Traditional relational systems are properly defined and use a schema to describe different elements, and these include tables, indexes, and rows. When storing data in such systems, the information will need to be formatted heavily so that it fits into the table structure. In the process, any undefined details will be sacrificed.
This issue is fixed with modern systems as they are developed to be schemaless. They save each item in its own document with a partial schema and won’t touch the raw information. This way, every detail will be included and nothing is changed to fit into the current schema. The databases are meant to make almost no changes to your data.
These systems are able to provide more flexible schemas and can be used for faster and more iterative development. This feature makes the system more favourable for structured and unstructured data. Although modern systems sacrifice some consistency for availability, they are still able to guarantee eventual consistency or consistency in the long run. That means all clients will access a single readable version of the data.
It is worth noting that NoSQL systems run on the concept of CAP priorities as opposed to ACID properties, where the developer can choose two out of three priorities (Consistency-Availability-Partition Tolerance). The concept behind this is that it is very hard to achieve all three priorities in a changing distributed node system. NoSQL systems are commonly referred to as BASE (Basically Available, Soft State, Eventually Consistent), and this acronym is meant to be contrasted to ACID.
Time to live
The time to live or TTL is the period in which data should exist on a network before being discarded. With this feature, developers are able to automatically expire the records. Once this period passes, the data will not appear in any statistics and will no longer be retrievable. Developers can modify the TTL values any time before the data expires. Using time to live is more efficient than manual user deletion since it avoids the overhead of writing a log entry for the deletion.
Is NoSQL better for Big Data?
Not Only SQL was developed for operational needs, and that means it is used with real-time applications that often interface with external parties or customers. Users are able to query the data and search through the information as it changes. This type of database makes it possible for organizations to enjoy high-performance and agile processing at larger scales. It is also able to store unstructured data on different processing nodes and servers. These benefits have made NoSQL an excellent choice for processing big data, especially when compared to RDBMS.
Lots of major companies today use this type of database for big data processing. For example, Facebook uses HBase for Hadoop for its messaging infrastructure. Twitter also uses HBase to generate, store, log, and monitor data around people’s searches. The same system is used by Stumble Upon for analysis and storage.
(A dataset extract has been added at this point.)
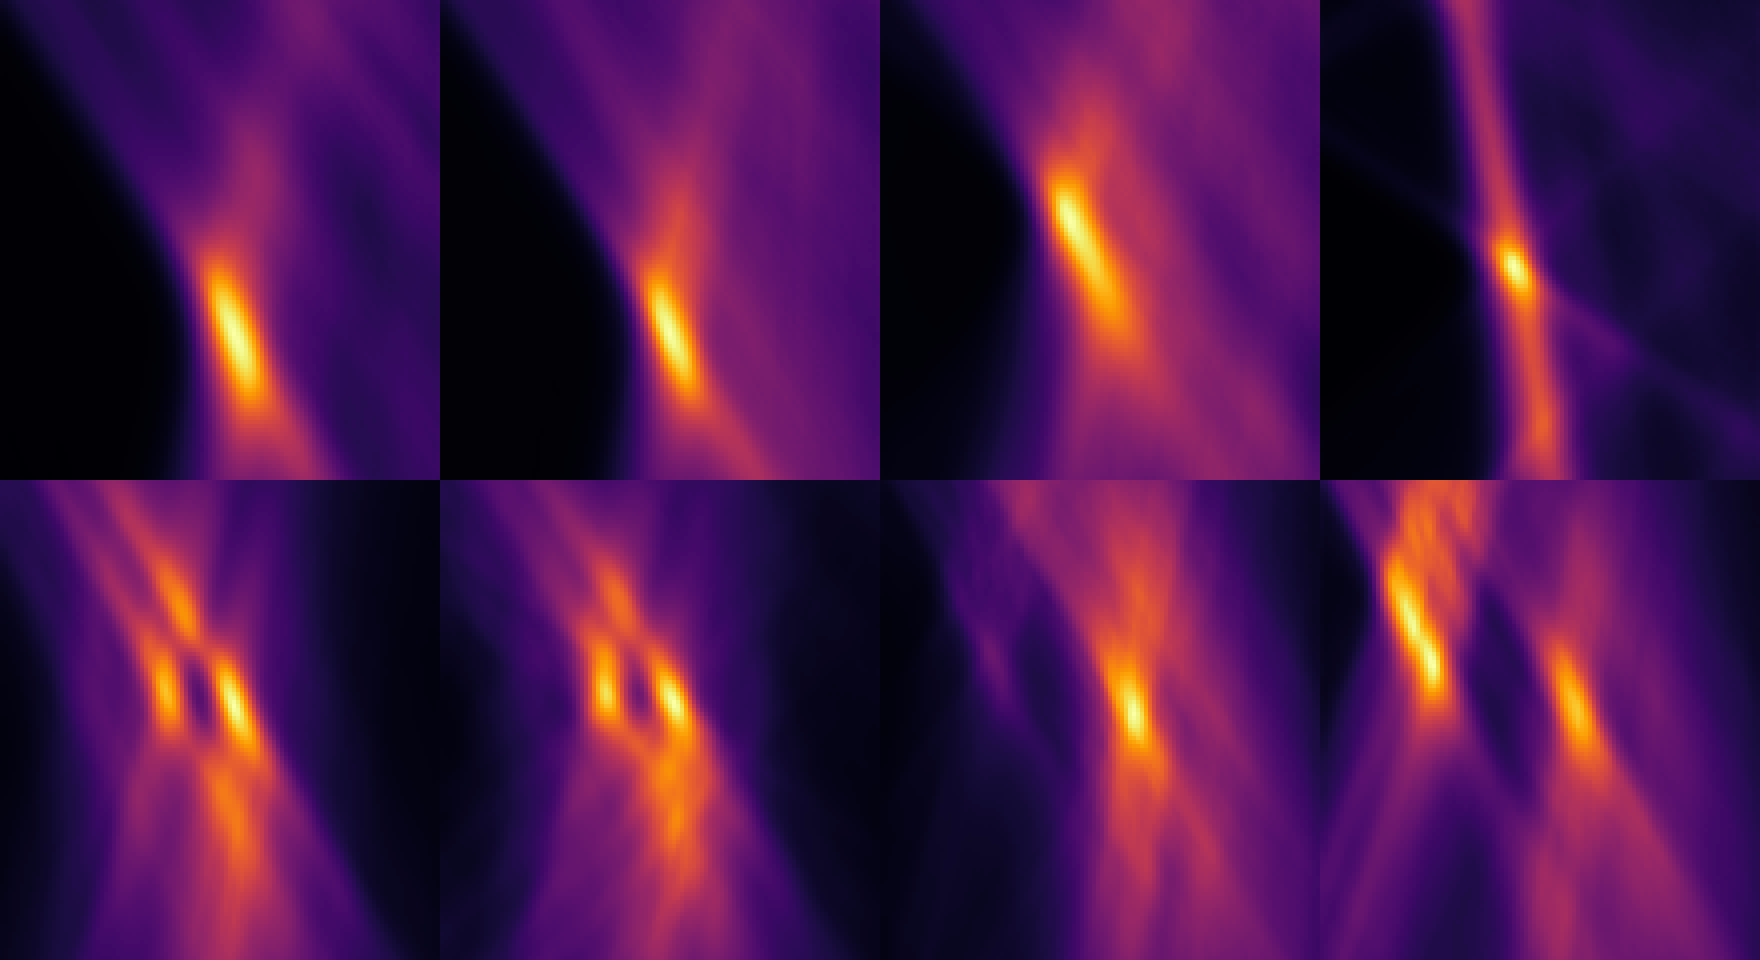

CERN, the European nuclear research organization, uses MongoDB to gather information on the huge particle collider ‘Hadron Collider’.
What’s the future for NoSQL?
Up until recently, RDBMS enjoyed a monopoly. However, with the rapid expansion of data, Not Only SQL has seen massive growth, and systems like MongoDB and HBase have quickly caught up with traditional ones like Oracle and MySQL. Given the agility, scalability, and versatility of NoSQL systems, they are highly likely to gain momentum over the next few years. It is also expected that more people will start using cloud NoSQL systems like Google’s Cloud Datastore. There may also be a growing interest in using these databases for DevOps since these systems offer high levels of scalability and schema flexibility.
The rising popularity of these systems will also cause a shift in the roles of database administrators or DBAs. Most of their current roles will be filled by AI and adaptive machine learning systems. Because DBAs won’t have to bother with mundane tasks, they are more likely to take up more strategic roles and might have to focus on DevOps.